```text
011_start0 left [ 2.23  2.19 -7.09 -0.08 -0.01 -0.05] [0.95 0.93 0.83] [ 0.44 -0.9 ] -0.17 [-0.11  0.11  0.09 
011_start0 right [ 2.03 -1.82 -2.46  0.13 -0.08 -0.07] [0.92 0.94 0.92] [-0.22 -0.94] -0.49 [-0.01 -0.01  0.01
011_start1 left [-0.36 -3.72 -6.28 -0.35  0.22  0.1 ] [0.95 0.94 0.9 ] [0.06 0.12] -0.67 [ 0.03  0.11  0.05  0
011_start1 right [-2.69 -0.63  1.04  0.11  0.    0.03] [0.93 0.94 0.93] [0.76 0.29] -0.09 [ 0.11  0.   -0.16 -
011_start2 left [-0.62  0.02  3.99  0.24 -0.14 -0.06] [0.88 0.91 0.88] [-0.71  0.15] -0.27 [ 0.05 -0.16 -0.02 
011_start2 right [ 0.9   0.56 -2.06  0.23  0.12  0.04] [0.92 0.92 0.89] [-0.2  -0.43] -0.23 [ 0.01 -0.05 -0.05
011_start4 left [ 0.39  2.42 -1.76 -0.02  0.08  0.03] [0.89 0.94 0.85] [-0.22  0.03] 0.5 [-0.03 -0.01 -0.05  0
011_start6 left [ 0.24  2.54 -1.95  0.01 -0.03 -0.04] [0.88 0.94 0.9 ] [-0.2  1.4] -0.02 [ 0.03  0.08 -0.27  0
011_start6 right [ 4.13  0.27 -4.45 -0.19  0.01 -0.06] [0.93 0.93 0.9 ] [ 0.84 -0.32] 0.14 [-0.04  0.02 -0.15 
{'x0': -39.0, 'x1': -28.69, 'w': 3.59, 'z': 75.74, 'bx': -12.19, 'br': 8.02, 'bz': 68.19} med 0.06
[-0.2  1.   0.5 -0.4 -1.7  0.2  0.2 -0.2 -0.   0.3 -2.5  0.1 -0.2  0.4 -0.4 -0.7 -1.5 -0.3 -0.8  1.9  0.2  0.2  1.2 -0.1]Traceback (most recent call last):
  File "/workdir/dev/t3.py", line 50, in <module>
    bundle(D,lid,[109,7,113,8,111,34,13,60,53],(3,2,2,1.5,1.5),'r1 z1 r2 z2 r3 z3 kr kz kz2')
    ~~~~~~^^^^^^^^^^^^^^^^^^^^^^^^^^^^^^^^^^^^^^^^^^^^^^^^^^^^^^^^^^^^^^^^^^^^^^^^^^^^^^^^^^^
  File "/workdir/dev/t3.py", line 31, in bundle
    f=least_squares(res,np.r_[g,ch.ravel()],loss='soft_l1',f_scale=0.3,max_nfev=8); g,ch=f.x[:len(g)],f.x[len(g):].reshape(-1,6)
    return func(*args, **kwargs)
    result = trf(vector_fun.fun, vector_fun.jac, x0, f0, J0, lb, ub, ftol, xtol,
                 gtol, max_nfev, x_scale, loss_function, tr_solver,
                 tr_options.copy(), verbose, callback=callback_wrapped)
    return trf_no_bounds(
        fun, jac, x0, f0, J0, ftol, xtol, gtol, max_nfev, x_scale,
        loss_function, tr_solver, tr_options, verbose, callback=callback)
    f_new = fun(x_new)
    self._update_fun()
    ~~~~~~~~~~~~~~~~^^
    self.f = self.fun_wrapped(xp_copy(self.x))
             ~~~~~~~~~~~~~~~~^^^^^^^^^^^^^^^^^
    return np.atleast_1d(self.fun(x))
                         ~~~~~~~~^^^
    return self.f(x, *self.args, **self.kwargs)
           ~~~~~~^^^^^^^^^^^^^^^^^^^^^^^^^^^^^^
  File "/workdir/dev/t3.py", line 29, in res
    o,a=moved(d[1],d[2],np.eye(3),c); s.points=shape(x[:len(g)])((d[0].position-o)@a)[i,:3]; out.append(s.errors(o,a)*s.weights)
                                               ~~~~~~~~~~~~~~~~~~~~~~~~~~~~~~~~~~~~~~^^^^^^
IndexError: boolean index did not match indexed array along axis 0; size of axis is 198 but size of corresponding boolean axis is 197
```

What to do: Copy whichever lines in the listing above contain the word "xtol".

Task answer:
    result = trf(vector_fun.fun, vector_fun.jac, x0, f0, J0, lb, ub, ftol, xtol,
        fun, jac, x0, f0, J0, ftol, xtol, gtol, max_nfev, x_scale,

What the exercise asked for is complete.